Now let’s move on and look at a different type of percent problem. Flip to page 164 and look at question 84. The Official Guide gives a very official explanation for this question with yet another formula you might think you have to master to do well on the GMAT. Instead, let’s think about what compounding does. Compounding means that at some point during the year (every three months if compounded quarterly, for example) the interest already earned is added to the principal and you start earning interest on that interest as well. Since the balance has been increased, by the end of the year, you will earn a little bit more than if you just had simple annual interest.

Therefore, even if you don’t know the formula, you can use process of elimination. The simple interest on $10,000 at a rate of 8 percent would be $800. Knowing that compounded interest results in a higher amount, you can eliminate answers D and E. You should also be able to tell that answer A is too large. Answer C ($816) is correct. Half the interest ($400) is earned by the 6 month, which is also the compounding point in this question, so you will also earn the remaining 4 percent not only on the original $10,000 but also on that $400. That comes out to $16 more than the simple $800 earned for the year.

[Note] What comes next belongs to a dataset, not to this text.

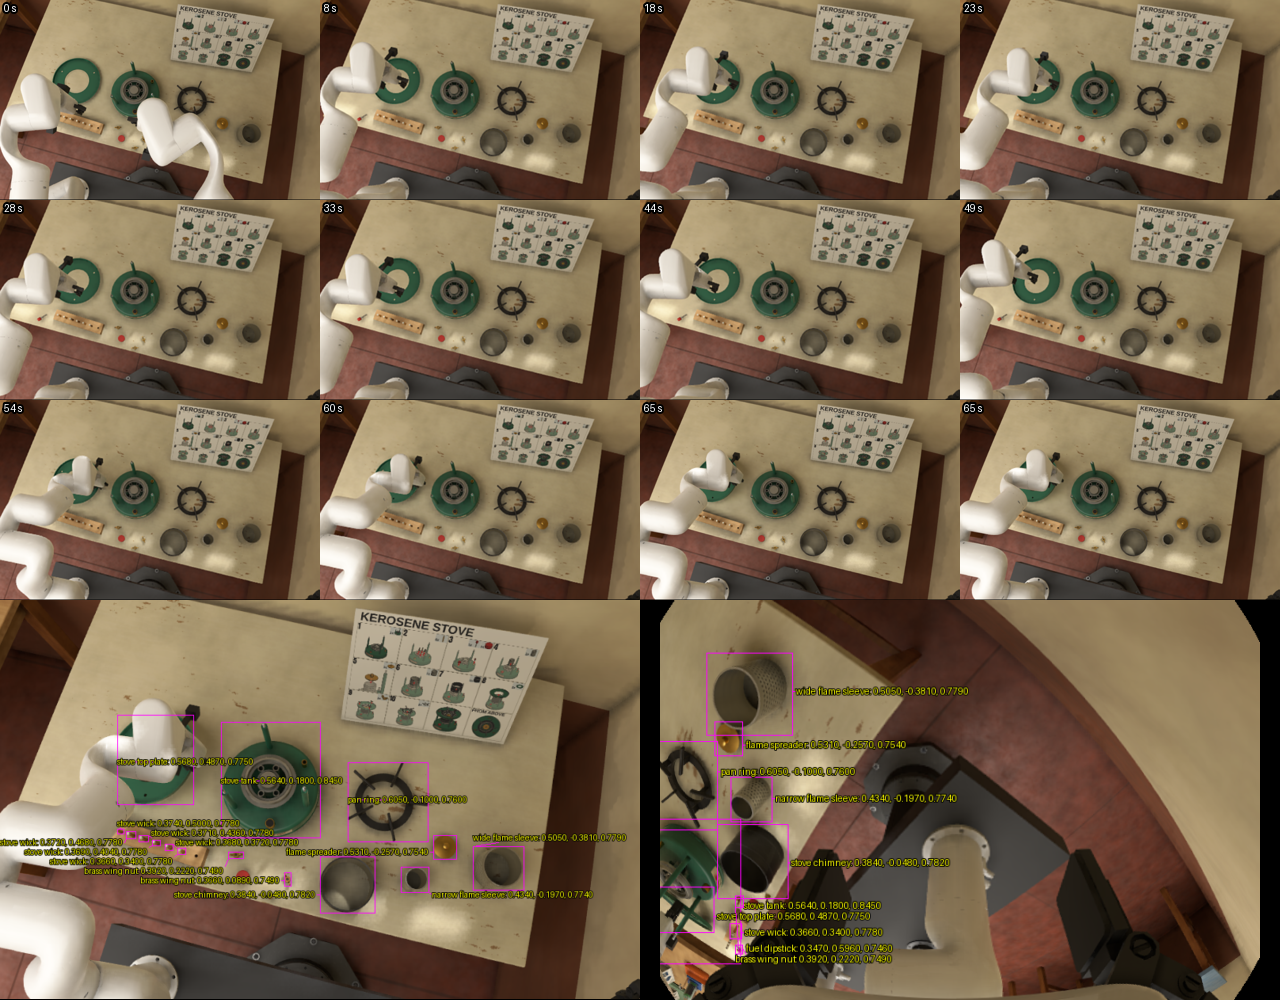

A third way that percents are tested is with percent change. Percent change has a simple formula, way simpler than the Official Guide would like you to believe. That formula is: ^{difference}⁄_{original}

The explanation for question 114 on page 168 uses way more variables than are necessary. All you need to use is a single *x*. If *x* represents the original number of workers, then your formula becomes ^{(.16)x – (.09)(1.2x)}⁄_{(.16)x}. The numerator is the difference (16 percent originally minus the 9 percent new value in an overall larger population that is 20 percent greater), and the denominator is the original 16 percent. The result is .325, which is the same as 32.5 percent. Since the question specifies that you are looking for an *approximate percent change*, you should feel confident selecting answer B, 30 percent.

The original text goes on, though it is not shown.